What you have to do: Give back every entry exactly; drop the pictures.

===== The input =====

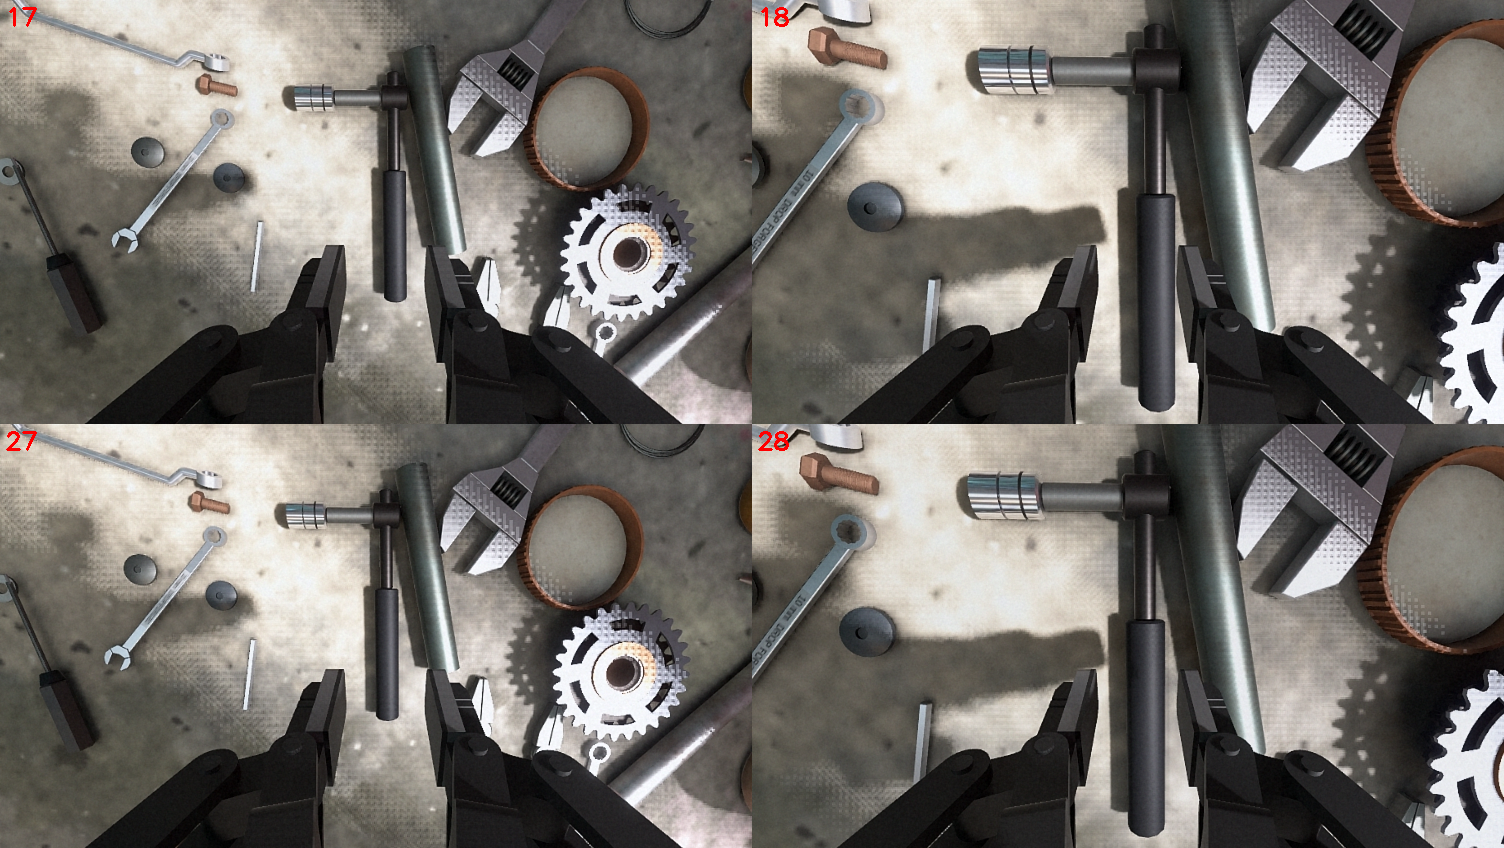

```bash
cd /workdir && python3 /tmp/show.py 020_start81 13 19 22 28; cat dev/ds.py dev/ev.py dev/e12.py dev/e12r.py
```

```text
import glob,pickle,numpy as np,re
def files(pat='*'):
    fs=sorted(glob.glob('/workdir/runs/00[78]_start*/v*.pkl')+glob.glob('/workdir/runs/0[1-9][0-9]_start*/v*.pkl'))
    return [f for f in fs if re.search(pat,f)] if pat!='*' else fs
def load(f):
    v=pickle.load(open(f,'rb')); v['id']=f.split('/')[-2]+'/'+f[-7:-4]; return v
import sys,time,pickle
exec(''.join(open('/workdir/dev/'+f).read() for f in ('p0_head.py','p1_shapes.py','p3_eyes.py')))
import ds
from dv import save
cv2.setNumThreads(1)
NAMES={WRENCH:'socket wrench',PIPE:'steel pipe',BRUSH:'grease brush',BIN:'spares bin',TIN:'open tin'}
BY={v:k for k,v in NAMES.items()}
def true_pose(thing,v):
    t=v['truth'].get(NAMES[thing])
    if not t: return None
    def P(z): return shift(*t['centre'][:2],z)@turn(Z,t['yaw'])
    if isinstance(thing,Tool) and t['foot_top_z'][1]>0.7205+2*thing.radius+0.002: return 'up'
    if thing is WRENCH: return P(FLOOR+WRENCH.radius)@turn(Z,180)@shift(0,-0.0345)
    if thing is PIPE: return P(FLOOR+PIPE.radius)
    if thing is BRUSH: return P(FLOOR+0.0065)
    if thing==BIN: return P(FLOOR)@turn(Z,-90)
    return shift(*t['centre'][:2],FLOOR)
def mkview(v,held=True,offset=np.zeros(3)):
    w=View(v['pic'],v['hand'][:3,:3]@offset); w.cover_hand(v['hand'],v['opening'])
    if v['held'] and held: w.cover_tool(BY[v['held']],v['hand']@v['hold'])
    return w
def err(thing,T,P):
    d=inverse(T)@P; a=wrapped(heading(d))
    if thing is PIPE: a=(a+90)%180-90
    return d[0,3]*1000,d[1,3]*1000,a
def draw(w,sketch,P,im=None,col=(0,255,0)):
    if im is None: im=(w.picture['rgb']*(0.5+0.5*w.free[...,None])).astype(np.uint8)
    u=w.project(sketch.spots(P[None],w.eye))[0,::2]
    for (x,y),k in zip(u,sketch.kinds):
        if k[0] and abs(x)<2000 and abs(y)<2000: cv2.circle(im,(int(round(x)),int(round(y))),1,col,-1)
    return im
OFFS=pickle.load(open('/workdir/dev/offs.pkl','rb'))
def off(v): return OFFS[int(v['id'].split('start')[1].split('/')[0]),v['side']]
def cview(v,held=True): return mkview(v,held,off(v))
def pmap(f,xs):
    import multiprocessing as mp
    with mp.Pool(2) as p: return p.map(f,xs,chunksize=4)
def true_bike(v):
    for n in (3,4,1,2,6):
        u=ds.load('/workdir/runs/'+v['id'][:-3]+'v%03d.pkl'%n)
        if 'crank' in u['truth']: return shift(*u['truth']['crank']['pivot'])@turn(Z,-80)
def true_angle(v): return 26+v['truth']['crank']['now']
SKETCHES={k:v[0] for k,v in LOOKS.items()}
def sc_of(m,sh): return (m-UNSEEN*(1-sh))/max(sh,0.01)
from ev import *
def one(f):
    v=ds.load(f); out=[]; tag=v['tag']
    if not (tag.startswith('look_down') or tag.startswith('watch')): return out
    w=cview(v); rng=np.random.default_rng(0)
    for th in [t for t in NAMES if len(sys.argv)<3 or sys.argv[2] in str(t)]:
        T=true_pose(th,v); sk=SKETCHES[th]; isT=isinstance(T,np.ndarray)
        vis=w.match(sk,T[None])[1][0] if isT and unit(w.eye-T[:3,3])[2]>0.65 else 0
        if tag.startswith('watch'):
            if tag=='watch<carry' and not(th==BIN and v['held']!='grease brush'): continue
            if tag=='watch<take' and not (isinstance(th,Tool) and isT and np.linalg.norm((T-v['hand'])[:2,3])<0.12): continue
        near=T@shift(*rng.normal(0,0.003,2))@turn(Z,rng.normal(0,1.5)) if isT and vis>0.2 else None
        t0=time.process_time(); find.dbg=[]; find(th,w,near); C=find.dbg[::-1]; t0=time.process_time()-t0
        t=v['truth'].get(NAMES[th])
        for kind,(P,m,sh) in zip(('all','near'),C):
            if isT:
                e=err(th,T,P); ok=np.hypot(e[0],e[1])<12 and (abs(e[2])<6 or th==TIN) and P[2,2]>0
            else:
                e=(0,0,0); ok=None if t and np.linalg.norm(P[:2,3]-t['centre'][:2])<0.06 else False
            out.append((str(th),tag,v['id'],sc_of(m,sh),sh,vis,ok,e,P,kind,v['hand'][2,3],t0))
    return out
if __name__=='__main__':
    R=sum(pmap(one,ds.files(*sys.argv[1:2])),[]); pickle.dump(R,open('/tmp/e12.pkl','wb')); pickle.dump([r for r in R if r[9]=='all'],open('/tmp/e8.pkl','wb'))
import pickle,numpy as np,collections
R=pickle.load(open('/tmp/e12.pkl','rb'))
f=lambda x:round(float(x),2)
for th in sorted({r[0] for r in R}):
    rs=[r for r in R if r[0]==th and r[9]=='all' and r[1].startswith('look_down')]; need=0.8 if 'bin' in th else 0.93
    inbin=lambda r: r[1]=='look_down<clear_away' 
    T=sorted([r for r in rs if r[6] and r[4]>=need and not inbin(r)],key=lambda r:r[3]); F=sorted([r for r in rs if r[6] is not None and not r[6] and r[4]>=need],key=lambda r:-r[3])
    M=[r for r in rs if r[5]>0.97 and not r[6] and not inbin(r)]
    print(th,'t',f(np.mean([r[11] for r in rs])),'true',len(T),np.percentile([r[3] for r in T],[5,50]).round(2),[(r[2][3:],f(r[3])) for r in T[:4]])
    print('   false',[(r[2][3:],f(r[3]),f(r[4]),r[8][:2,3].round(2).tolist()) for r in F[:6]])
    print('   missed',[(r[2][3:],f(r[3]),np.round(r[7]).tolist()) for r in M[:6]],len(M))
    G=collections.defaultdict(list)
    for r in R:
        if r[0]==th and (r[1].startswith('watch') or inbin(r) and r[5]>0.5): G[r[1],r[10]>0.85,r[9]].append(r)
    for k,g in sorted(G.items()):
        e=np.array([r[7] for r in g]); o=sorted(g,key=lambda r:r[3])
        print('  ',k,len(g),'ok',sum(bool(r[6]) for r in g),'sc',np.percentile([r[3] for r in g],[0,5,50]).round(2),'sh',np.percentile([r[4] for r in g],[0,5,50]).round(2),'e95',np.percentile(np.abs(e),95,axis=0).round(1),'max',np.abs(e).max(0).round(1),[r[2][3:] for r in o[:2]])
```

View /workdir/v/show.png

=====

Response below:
```bash
cd /workdir && python3 /tmp/show.py 020_start81 13 19 22 28; cat dev/ds.py dev/ev.py dev/e12.py dev/e12r.py
```

```text
import glob,pickle,numpy as np,re
def files(pat='*'):
    fs=sorted(glob.glob('/workdir/runs/00[78]_start*/v*.pkl')+glob.glob('/workdir/runs/0[1-9][0-9]_start*/v*.pkl'))
    return [f for f in fs if re.search(pat,f)] if pat!='*' else fs
def load(f):
    v=pickle.load(open(f,'rb')); v['id']=f.split('/')[-2]+'/'+f[-7:-4]; return v
import sys,time,pickle
exec(''.join(open('/workdir/dev/'+f).read() for f in ('p0_head.py','p1_shapes.py','p3_eyes.py')))
import ds
from dv import save
cv2.setNumThreads(1)
NAMES={WRENCH:'socket wrench',PIPE:'steel pipe',BRUSH:'grease brush',BIN:'spares bin',TIN:'open tin'}
BY={v:k for k,v in NAMES.items()}
def true_pose(thing,v):
    t=v['truth'].get(NAMES[thing])
    if not t: return None
    def P(z): return shift(*t['centre'][:2],z)@turn(Z,t['yaw'])
    if isinstance(thing,Tool) and t['foot_top_z'][1]>0.7205+2*thing.radius+0.002: return 'up'
    if thing is WRENCH: return P(FLOOR+WRENCH.radius)@turn(Z,180)@shift(0,-0.0345)
    if thing is PIPE: return P(FLOOR+PIPE.radius)
    if thing is BRUSH: return P(FLOOR+0.0065)
    if thing==BIN: return P(FLOOR)@turn(Z,-90)
    return shift(*t['centre'][:2],FLOOR)
def mkview(v,held=True,offset=np.zeros(3)):
    w=View(v['pic'],v['hand'][:3,:3]@offset); w.cover_hand(v['hand'],v['opening'])
    if v['held'] and held: w.cover_tool(BY[v['held']],v['hand']@v['hold'])
    return w
def err(thing,T,P):
    d=inverse(T)@P; a=wrapped(heading(d))
    if thing is PIPE: a=(a+90)%180-90
    return d[0,3]*1000,d[1,3]*1000,a
def draw(w,sketch,P,im=None,col=(0,255,0)):
    if im is None: im=(w.picture['rgb']*(0.5+0.5*w.free[...,None])).astype(np.uint8)
    u=w.project(sketch.spots(P[None],w.eye))[0,::2]
    for (x,y),k in zip(u,sketch.kinds):
        if k[0] and abs(x)<2000 and abs(y)<2000: cv2.circle(im,(int(round(x)),int(round(y))),1,col,-1)
    return im
OFFS=pickle.load(open('/workdir/dev/offs.pkl','rb'))
def off(v): return OFFS[int(v['id'].split('start')[1].split('/')[0]),v['side']]
def cview(v,held=True): return mkview(v,held,off(v))
def pmap(f,xs):
    import multiprocessing as mp
    with mp.Pool(2) as p: return p.map(f,xs,chunksize=4)
def true_bike(v):
    for n in (3,4,1,2,6):
        u=ds.load('/workdir/runs/'+v['id'][:-3]+'v%03d.pkl'%n)
        if 'crank' in u['truth']: return shift(*u['truth']['crank']['pivot'])@turn(Z,-80)
def true_angle(v): return 26+v['truth']['crank']['now']
SKETCHES={k:v[0] for k,v in LOOKS.items()}
def sc_of(m,sh): return (m-UNSEEN*(1-sh))/max(sh,0.01)
from ev import *
def one(f):
    v=ds.load(f); out=[]; tag=v['tag']
    if not (tag.startswith('look_down') or tag.startswith('watch')): return out
    w=cview(v); rng=np.random.default_rng(0)
    for th in [t for t in NAMES if len(sys.argv)<3 or sys.argv[2] in str(t)]:
        T=true_pose(th,v); sk=SKETCHES[th]; isT=isinstance(T,np.ndarray)
        vis=w.match(sk,T[None])[1][0] if isT and unit(w.eye-T[:3,3])[2]>0.65 else 0
        if tag.startswith('watch'):
            if tag=='watch<carry' and not(th==BIN and v['held']!='grease brush'): continue
            if tag=='watch<take' and not (isinstance(th,Tool) and isT and np.linalg.norm((T-v['hand'])[:2,3])<0.12): continue
        near=T@shift(*rng.normal(0,0.003,2))@turn(Z,rng.normal(0,1.5)) if isT and vis>0.2 else None
        t0=time.process_time(); find.dbg=[]; find(th,w,near); C=find.dbg[::-1]; t0=time.process_time()-t0
        t=v['truth'].get(NAMES[th])
        for kind,(P,m,sh) in zip(('all','near'),C):
            if isT:
                e=err(th,T,P); ok=np.hypot(e[0],e[1])<12 and (abs(e[2])<6 or th==TIN) and P[2,2]>0
            else:
                e=(0,0,0); ok=None if t and np.linalg.norm(P[:2,3]-t['centre'][:2])<0.06 else False
            out.append((str(th),tag,v['id'],sc_of(m,sh),sh,vis,ok,e,P,kind,v['hand'][2,3],t0))
    return out
if __name__=='__main__':
    R=sum(pmap(one,ds.files(*sys.argv[1:2])),[]); pickle.dump(R,open('/tmp/e12.pkl','wb')); pickle.dump([r for r in R if r[9]=='all'],open('/tmp/e8.pkl','wb'))
import pickle,numpy as np,collections
R=pickle.load(open('/tmp/e12.pkl','rb'))
f=lambda x:round(float(x),2)
for th in sorted({r[0] for r in R}):
    rs=[r for r in R if r[0]==th and r[9]=='all' and r[1].startswith('look_down')]; need=0.8 if 'bin' in th else 0.93
    inbin=lambda r: r[1]=='look_down<clear_away' 
    T=sorted([r for r in rs if r[6] and r[4]>=need and not inbin(r)],key=lambda r:r[3]); F=sorted([r for r in rs if r[6] is not None and not r[6] and r[4]>=need],key=lambda r:-r[3])
    M=[r for r in rs if r[5]>0.97 and not r[6] and not inbin(r)]
    print(th,'t',f(np.mean([r[11] for r in rs])),'true',len(T),np.percentile([r[3] for r in T],[5,50]).round(2),[(r[2][3:],f(r[3])) for r in T[:4]])
    print('   false',[(r[2][3:],f(r[3]),f(r[4]),r[8][:2,3].round(2).tolist()) for r in F[:6]])
    print('   missed',[(r[2][3:],f(r[3]),np.round(r[7]).tolist()) for r in M[:6]],len(M))
    G=collections.defaultdict(list)
    for r in R:
        if r[0]==th and (r[1].startswith('watch') or inbin(r) and r[5]>0.5): G[r[1],r[10]>0.85,r[9]].append(r)
    for k,g in sorted(G.items()):
        e=np.array([r[7] for r in g]); o=sorted(g,key=lambda r:r[3])
        print('  ',k,len(g),'ok',sum(bool(r[6]) for r in g),'sc',np.percentile([r[3] for r in g],[0,5,50]).round(2),'sh',np.percentile([r[4] for r in g],[0,5,50]).round(2),'e95',np.percentile(np.abs(e),95,axis=0).round(1),'max',np.abs(e).max(0).round(1),[r[2][3:] for r in o[:2]])
```

View /workdir/v/show.png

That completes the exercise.